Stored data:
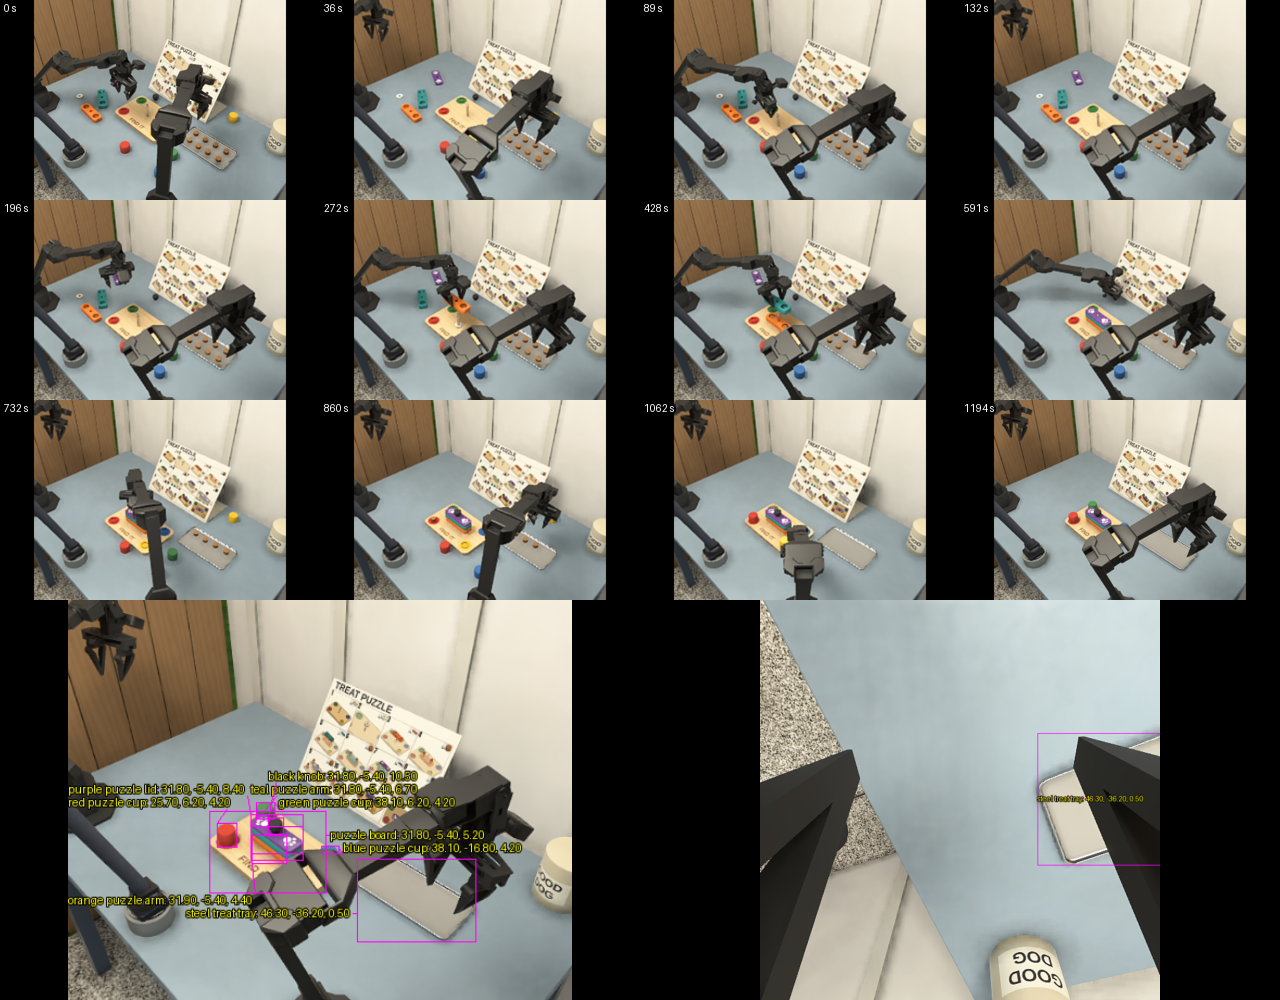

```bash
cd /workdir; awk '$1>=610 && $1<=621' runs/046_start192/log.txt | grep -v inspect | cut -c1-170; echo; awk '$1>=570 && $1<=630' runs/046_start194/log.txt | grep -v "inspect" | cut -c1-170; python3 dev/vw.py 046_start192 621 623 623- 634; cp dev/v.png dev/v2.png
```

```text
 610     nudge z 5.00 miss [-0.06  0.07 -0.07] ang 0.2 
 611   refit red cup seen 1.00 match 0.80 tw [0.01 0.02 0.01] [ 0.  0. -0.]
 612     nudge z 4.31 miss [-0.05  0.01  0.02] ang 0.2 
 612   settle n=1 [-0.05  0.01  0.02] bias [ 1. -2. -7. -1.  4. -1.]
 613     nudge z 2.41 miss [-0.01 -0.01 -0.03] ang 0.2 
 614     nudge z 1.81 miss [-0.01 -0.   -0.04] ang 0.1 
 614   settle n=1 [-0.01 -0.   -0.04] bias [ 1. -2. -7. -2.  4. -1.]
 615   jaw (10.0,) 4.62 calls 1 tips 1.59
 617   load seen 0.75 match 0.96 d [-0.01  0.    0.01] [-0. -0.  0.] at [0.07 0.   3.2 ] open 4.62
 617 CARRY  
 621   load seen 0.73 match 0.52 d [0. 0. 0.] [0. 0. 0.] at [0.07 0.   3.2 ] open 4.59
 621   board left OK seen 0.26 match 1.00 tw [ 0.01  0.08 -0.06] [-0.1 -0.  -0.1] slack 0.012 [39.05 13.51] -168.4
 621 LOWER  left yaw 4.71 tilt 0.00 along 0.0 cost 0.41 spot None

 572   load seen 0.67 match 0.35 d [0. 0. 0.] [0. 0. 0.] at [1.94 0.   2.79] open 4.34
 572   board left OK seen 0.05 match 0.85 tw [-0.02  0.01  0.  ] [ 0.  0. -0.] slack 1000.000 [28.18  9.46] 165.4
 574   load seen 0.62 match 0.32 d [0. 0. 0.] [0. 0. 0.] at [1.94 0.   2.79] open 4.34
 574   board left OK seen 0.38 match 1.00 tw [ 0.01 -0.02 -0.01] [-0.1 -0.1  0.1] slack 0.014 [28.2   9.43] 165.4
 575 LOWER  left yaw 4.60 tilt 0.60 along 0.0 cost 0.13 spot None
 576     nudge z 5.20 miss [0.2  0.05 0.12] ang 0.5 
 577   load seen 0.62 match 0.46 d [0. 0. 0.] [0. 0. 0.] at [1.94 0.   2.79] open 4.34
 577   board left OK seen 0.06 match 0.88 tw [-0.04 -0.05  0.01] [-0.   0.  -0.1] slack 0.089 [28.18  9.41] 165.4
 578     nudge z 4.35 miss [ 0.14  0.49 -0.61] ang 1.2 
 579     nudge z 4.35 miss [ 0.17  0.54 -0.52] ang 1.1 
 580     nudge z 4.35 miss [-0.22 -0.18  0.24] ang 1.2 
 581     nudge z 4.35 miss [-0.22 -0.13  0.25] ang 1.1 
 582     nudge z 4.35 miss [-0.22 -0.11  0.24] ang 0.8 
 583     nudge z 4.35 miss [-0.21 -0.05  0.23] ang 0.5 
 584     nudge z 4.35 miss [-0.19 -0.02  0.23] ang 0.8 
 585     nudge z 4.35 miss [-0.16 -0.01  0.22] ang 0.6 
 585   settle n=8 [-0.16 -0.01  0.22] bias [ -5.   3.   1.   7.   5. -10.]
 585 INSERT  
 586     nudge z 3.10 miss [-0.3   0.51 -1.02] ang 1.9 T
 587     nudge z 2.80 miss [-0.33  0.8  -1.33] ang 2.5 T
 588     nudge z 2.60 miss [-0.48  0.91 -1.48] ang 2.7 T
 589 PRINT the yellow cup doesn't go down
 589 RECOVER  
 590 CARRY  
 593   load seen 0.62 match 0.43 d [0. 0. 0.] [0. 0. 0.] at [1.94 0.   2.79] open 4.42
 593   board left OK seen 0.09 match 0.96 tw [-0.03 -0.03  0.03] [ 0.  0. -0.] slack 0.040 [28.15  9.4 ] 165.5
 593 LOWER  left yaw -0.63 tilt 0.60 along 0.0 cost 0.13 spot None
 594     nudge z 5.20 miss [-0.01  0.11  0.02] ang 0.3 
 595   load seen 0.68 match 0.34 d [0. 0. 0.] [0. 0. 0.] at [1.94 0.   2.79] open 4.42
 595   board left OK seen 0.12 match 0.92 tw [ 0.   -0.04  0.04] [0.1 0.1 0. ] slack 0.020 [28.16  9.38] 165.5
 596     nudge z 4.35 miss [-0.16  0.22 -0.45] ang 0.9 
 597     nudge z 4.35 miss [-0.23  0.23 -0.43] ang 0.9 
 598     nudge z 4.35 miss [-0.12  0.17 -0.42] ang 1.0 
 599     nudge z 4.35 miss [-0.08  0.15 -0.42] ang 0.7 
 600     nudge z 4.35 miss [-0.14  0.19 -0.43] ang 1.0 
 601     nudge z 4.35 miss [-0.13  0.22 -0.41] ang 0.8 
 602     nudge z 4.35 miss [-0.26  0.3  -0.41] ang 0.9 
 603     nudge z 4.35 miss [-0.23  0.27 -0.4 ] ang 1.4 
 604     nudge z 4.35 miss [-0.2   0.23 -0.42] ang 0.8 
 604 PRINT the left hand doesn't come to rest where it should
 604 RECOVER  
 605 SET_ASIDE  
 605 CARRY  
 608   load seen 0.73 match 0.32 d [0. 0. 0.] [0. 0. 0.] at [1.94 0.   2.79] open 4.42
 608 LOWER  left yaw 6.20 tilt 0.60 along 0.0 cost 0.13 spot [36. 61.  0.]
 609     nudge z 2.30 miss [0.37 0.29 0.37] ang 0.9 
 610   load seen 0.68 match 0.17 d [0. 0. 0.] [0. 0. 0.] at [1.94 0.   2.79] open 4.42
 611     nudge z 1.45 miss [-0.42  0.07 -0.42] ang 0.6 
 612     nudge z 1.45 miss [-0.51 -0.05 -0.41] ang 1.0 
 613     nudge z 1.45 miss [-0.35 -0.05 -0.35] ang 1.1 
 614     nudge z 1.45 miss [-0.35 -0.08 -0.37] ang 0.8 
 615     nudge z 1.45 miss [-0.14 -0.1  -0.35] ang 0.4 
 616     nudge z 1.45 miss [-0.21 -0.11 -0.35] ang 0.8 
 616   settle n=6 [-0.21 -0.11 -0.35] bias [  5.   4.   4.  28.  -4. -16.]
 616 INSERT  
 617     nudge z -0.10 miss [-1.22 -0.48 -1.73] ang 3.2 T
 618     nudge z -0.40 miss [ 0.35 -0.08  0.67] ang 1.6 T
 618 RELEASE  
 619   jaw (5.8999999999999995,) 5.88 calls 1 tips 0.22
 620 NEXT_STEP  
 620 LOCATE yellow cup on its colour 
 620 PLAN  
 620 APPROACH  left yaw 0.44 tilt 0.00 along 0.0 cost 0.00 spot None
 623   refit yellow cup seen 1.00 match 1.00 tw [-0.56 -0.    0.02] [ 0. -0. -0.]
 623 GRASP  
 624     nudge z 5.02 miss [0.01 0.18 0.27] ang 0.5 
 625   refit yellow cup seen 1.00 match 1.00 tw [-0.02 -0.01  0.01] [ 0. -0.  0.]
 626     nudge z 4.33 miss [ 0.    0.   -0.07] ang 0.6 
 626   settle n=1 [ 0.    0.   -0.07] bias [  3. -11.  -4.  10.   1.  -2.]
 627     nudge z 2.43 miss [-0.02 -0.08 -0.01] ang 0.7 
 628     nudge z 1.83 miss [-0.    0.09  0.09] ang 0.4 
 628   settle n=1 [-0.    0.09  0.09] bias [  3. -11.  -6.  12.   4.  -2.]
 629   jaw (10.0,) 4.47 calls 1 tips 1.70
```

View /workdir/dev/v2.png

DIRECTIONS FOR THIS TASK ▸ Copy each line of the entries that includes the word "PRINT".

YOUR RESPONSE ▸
 589 PRINT the yellow cup doesn't go down
 604 PRINT the left hand doesn't come to rest where it should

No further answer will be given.